Many Reconstructionists believe that America is a Christian nation and that states and localities are responsible for enforcing the Ten Commandments, including capital punishment (stoning) not only for offenses like murder but also for blasphemy and disrespect for parents. Molly Worthen has summarized the tenets of Christian Reconstructionism as follows:
A Calvinistic notion of regeneration, or salvation by God-given grace; a postmillennial eschatology predicting that Jesus Christ’s second coming will occur after a thousand-year reign of the saints, thus requiring Christians to act now to bring about that reign; presuppositional apologetics; an anti-statist worldview requiring “decentralized social order where civil government is only one legitimate government among many”; and finally, “continuing validity and applicability of the whole law of God” (Worthen 2008, 401)

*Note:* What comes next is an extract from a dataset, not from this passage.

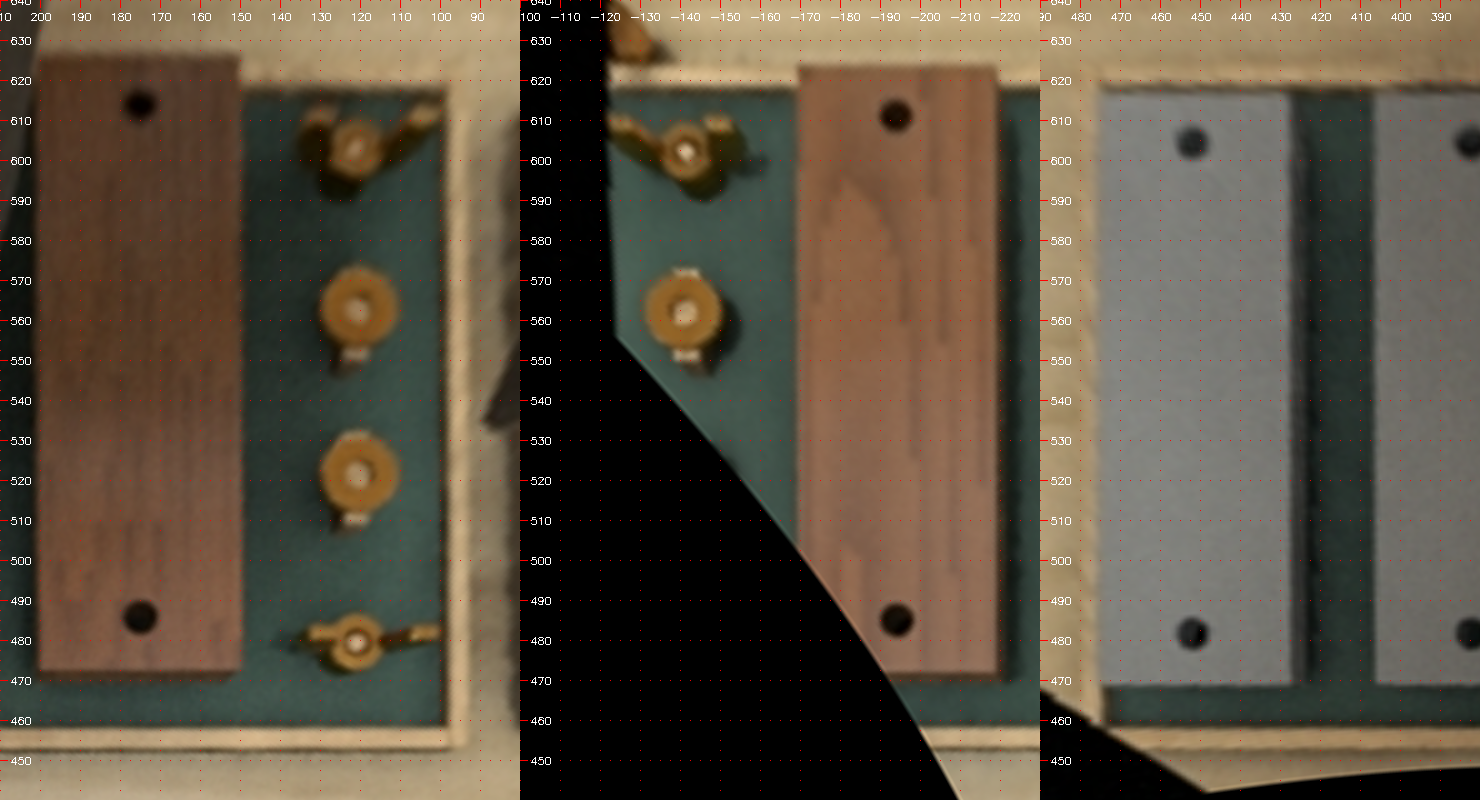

Worthen further observes that the rule of God’s law would include not only the Ten Commandments but also some six hundred other rules that accompanied them (401).
Frederick Clarkson observes that there are both “hard and soft Dominionists,” but that they are bound together by three views:
1 Dominionists celebrate Christian nationalism, in that they believe that the United States was, and should once again be, a Christian nation. In this way, they deny the Enlightenment roots of American democracy.
2 Dominionists promote religious supremacy, insofar as they generally do not respect the equality of other religions, or even other versions of Christianity.
3 Dominionists endorse theocratic visions, insofar as they believed that the Ten Commandments, or “biblical law,” should be the foundation of 96American law, and that the U.S. Constitution should be seen as a vehicle for implementing biblical principles. (Clarkson 2011)
Rushdoony was a particular foe of public education, which he associated with secular humanism, and he helped lay the groundwork for the Protestant Christian homeschool movement. Believing that the purpose of government was to establish justice rather than to embody love, he further argued that law should focus on punishment rather than on rehabilitation. Rushdoony, who opposed racial desegregation, believed that the purpose of law was not to equalize individuals but to form a “separate” people in a covenantal relationship with God (Worthen 2008, 419). As in Puritan thought, Rushdoony had little respect for diversity, viewing law itself as what he described as “a state of war; it is the organization of the powers of civil government to bring the enemies of the law-order to justice” (Worthen 2008, 421).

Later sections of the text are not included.